Politics

Hold on Permanent Fund bills highlights split in Alaska Senate majority

JUNEAU — Two major deficit-reduction bills are being held up in the state Senate by Wasilla Republican Sen. Mike Dunleavy — a development that hints at internal divisions in Dunleavy's Republican-led majority over resolving the state's huge budget gap.

Dunleavy's colleagues in the Senate Finance Committee were scheduled to hold a hearing on the two bills Wednesday afternoon. But the committee's co-chairs, Sens. Anna MacKinnon, R-Eagle River, and Lyman Hoffman, D-Bethel, had to cancel the meeting when Dunleavy decided not to advance the legislation Tuesday night.

Dunleavy's move came during a hearing Tuesday of the Senate State Affairs Committee, which he chairs.

One of the two measures, Senate Bill 21, is sponsored by Sen. Bert Stedman, R-Sitka. The other, Senate Bill 26, was introduced at the request of Gov. Bill Walker.

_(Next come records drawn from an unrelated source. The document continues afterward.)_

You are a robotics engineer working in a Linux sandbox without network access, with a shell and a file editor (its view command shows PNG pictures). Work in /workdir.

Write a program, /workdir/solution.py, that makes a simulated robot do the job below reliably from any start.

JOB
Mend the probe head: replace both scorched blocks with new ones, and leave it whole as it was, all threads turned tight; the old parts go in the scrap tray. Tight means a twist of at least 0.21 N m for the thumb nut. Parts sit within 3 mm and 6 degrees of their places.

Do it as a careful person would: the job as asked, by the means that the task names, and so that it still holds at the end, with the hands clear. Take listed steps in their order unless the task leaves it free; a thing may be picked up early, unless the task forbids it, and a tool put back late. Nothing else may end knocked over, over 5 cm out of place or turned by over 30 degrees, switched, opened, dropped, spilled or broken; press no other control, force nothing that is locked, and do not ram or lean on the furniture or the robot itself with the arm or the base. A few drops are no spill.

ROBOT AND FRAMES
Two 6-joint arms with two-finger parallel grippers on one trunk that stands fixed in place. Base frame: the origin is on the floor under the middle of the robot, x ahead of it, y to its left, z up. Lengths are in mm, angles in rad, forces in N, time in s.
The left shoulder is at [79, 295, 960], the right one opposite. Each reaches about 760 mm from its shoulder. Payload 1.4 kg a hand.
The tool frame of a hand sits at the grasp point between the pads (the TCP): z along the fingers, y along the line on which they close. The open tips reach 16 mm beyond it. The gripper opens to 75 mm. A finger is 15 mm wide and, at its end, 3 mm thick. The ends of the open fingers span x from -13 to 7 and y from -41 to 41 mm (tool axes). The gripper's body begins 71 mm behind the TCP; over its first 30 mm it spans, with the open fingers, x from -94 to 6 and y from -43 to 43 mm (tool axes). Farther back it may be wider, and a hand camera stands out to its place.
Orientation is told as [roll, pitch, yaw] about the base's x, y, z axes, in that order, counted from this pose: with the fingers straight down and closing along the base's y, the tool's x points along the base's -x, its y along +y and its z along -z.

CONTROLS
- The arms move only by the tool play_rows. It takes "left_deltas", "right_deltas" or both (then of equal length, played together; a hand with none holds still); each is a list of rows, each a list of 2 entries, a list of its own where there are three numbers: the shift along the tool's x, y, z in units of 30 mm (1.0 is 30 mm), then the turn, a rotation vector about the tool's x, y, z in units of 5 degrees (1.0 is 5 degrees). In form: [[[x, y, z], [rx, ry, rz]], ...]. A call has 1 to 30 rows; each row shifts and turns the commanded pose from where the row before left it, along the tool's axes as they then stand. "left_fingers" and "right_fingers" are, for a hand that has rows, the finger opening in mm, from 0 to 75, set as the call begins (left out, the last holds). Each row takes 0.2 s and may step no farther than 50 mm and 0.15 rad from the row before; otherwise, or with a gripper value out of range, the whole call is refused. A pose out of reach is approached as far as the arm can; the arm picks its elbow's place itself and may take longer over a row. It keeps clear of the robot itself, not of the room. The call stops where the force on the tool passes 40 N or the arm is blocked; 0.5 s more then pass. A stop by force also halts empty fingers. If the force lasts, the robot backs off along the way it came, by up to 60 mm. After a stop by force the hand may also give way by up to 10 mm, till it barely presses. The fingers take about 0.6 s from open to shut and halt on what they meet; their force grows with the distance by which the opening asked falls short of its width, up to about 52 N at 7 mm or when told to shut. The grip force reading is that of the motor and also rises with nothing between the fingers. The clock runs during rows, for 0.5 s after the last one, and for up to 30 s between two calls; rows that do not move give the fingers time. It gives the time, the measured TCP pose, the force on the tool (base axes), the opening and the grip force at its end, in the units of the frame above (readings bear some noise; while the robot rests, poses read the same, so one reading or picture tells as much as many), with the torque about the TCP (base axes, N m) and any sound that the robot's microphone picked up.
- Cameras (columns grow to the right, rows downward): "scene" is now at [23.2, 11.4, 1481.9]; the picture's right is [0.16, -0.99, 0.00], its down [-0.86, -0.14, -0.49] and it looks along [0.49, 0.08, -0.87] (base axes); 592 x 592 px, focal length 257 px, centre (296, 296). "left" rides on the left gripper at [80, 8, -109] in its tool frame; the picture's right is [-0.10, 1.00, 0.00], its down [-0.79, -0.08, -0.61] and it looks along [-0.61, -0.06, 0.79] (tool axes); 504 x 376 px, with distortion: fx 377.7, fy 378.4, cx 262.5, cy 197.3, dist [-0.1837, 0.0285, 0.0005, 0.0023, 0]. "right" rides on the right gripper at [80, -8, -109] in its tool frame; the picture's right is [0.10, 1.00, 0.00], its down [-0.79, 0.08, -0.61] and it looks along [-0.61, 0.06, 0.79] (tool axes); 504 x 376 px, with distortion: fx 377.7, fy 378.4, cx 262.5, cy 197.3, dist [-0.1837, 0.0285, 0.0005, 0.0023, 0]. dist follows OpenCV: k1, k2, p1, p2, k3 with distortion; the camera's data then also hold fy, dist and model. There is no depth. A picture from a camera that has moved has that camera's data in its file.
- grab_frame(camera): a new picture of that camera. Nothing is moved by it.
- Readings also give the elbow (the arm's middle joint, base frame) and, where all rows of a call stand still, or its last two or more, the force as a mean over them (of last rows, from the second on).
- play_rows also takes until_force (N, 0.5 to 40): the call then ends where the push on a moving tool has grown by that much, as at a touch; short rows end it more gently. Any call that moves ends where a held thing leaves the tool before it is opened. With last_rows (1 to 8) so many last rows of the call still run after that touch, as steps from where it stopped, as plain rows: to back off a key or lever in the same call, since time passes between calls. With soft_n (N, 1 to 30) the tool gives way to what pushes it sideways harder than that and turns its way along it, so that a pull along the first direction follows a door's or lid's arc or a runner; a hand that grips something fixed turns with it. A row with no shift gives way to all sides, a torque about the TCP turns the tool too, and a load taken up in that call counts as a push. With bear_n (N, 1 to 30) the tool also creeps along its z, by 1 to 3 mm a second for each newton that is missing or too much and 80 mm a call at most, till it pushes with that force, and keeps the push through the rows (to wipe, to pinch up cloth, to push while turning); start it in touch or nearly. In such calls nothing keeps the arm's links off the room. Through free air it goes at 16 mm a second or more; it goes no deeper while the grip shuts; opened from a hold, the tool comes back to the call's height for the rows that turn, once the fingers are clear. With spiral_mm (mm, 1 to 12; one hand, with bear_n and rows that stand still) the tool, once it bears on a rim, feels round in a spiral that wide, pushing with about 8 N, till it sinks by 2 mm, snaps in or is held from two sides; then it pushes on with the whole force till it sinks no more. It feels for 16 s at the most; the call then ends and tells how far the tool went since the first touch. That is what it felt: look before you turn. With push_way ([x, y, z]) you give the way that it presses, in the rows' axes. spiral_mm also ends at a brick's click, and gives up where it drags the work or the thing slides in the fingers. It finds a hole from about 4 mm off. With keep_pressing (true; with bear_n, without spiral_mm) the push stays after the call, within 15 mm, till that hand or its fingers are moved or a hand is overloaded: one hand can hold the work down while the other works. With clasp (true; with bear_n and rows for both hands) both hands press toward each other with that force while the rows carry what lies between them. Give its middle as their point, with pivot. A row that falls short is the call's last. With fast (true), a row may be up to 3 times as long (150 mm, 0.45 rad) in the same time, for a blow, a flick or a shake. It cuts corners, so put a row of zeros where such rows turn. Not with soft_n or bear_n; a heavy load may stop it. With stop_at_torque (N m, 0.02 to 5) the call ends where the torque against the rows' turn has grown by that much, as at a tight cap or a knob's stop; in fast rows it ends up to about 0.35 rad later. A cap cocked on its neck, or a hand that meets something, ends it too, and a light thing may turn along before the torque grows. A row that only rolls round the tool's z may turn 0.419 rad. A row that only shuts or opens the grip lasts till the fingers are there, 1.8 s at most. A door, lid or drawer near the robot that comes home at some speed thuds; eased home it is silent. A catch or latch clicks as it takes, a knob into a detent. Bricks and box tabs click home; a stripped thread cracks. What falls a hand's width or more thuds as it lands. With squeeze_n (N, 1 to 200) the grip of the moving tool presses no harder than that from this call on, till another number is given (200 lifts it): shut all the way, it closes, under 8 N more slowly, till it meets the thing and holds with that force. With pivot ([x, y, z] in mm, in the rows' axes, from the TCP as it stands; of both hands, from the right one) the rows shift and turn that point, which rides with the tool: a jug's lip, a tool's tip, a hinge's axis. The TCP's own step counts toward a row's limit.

Each would use the investment earnings of the $57 billion Alaska Permanent Fund to help pay for government services and take at least $1 billion out of the state's $3 billion deficit — with declines in the amount reserved for residents' annual dividend checks.

A similar proposal from Walker passed the Senate 14-5 last year. Among its opponents was Dunleavy and another Republican on the Senate majority's right flank, the now-retired Republican Bill Stoltze of Chugiak — who, like Dunleavy, represented a district that includes portions of the deeply conservative Mat-Su.

Dunleavy's opposition persists this year, even as Senate majority's leaders have announced their support for a restructured Permanent Fund.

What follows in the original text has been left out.